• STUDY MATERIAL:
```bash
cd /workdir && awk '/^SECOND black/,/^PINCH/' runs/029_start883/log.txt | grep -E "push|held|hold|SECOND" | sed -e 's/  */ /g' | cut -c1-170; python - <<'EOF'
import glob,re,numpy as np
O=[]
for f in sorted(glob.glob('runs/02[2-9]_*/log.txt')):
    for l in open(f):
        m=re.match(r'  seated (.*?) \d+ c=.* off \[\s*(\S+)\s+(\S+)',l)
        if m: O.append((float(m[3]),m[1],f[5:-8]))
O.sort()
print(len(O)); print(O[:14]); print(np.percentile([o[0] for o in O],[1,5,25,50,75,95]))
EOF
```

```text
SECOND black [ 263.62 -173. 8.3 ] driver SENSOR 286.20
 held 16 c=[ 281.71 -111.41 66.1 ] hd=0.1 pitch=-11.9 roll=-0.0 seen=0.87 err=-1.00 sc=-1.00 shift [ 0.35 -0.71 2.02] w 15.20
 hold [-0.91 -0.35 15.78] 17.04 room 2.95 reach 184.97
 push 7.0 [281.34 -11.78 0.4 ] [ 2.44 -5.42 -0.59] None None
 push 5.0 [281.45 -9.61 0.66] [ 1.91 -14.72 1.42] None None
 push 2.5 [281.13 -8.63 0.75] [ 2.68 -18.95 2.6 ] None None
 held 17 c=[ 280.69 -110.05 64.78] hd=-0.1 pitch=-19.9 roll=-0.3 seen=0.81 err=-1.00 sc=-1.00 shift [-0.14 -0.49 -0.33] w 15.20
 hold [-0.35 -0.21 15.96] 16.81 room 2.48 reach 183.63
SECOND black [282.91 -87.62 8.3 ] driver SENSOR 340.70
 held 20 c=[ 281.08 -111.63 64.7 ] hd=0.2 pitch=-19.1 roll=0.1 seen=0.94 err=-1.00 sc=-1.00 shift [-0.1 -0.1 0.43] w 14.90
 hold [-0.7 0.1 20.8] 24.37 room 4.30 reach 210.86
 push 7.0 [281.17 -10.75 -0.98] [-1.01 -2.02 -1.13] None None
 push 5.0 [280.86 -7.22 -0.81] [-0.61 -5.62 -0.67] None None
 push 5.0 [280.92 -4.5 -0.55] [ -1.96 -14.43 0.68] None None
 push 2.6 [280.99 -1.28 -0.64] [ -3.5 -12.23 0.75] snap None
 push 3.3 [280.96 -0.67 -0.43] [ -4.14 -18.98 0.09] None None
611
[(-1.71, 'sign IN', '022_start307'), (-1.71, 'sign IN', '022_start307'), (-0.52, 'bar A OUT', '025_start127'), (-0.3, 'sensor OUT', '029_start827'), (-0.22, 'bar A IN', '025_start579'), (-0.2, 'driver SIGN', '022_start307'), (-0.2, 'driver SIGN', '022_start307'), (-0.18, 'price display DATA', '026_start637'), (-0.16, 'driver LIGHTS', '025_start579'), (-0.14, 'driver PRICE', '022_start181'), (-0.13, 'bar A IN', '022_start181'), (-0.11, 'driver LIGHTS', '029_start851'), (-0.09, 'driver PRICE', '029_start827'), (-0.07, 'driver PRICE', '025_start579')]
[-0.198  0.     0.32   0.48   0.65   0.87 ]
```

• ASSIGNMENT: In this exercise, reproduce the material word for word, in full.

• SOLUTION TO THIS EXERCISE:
```bash
cd /workdir && awk '/^SECOND black/,/^PINCH/' runs/029_start883/log.txt | grep -E "push|held|hold|SECOND" | sed -e 's/  */ /g' | cut -c1-170; python - <<'EOF'
import glob,re,numpy as np
O=[]
for f in sorted(glob.glob('runs/02[2-9]_*/log.txt')):
    for l in open(f):
        m=re.match(r'  seated (.*?) \d+ c=.* off \[\s*(\S+)\s+(\S+)',l)
        if m: O.append((float(m[3]),m[1],f[5:-8]))
O.sort()
print(len(O)); print(O[:14]); print(np.percentile([o[0] for o in O],[1,5,25,50,75,95]))
EOF
```

```text
SECOND black [ 263.62 -173. 8.3 ] driver SENSOR 286.20
 held 16 c=[ 281.71 -111.41 66.1 ] hd=0.1 pitch=-11.9 roll=-0.0 seen=0.87 err=-1.00 sc=-1.00 shift [ 0.35 -0.71 2.02] w 15.20
 hold [-0.91 -0.35 15.78] 17.04 room 2.95 reach 184.97
 push 7.0 [281.34 -11.78 0.4 ] [ 2.44 -5.42 -0.59] None None
 push 5.0 [281.45 -9.61 0.66] [ 1.91 -14.72 1.42] None None
 push 2.5 [281.13 -8.63 0.75] [ 2.68 -18.95 2.6 ] None None
 held 17 c=[ 280.69 -110.05 64.78] hd=-0.1 pitch=-19.9 roll=-0.3 seen=0.81 err=-1.00 sc=-1.00 shift [-0.14 -0.49 -0.33] w 15.20
 hold [-0.35 -0.21 15.96] 16.81 room 2.48 reach 183.63
SECOND black [282.91 -87.62 8.3 ] driver SENSOR 340.70
 held 20 c=[ 281.08 -111.63 64.7 ] hd=0.2 pitch=-19.1 roll=0.1 seen=0.94 err=-1.00 sc=-1.00 shift [-0.1 -0.1 0.43] w 14.90
 hold [-0.7 0.1 20.8] 24.37 room 4.30 reach 210.86
 push 7.0 [281.17 -10.75 -0.98] [-1.01 -2.02 -1.13] None None
 push 5.0 [280.86 -7.22 -0.81] [-0.61 -5.62 -0.67] None None
 push 5.0 [280.92 -4.5 -0.55] [ -1.96 -14.43 0.68] None None
 push 2.6 [280.99 -1.28 -0.64] [ -3.5 -12.23 0.75] snap None
 push 3.3 [280.96 -0.67 -0.43] [ -4.14 -18.98 0.09] None None
611
[(-1.71, 'sign IN', '022_start307'), (-1.71, 'sign IN', '022_start307'), (-0.52, 'bar A OUT', '025_start127'), (-0.3, 'sensor OUT', '029_start827'), (-0.22, 'bar A IN', '025_start579'), (-0.2, 'driver SIGN', '022_start307'), (-0.2, 'driver SIGN', '022_start307'), (-0.18, 'price display DATA', '026_start637'), (-0.16, 'driver LIGHTS', '025_start579'), (-0.14, 'driver PRICE', '022_start181'), (-0.13, 'bar A IN', '022_start181'), (-0.11, 'driver LIGHTS', '029_start851'), (-0.09, 'driver PRICE', '029_start827'), (-0.07, 'driver PRICE', '025_start579')]
[-0.198  0.     0.32   0.48   0.65   0.87 ]
```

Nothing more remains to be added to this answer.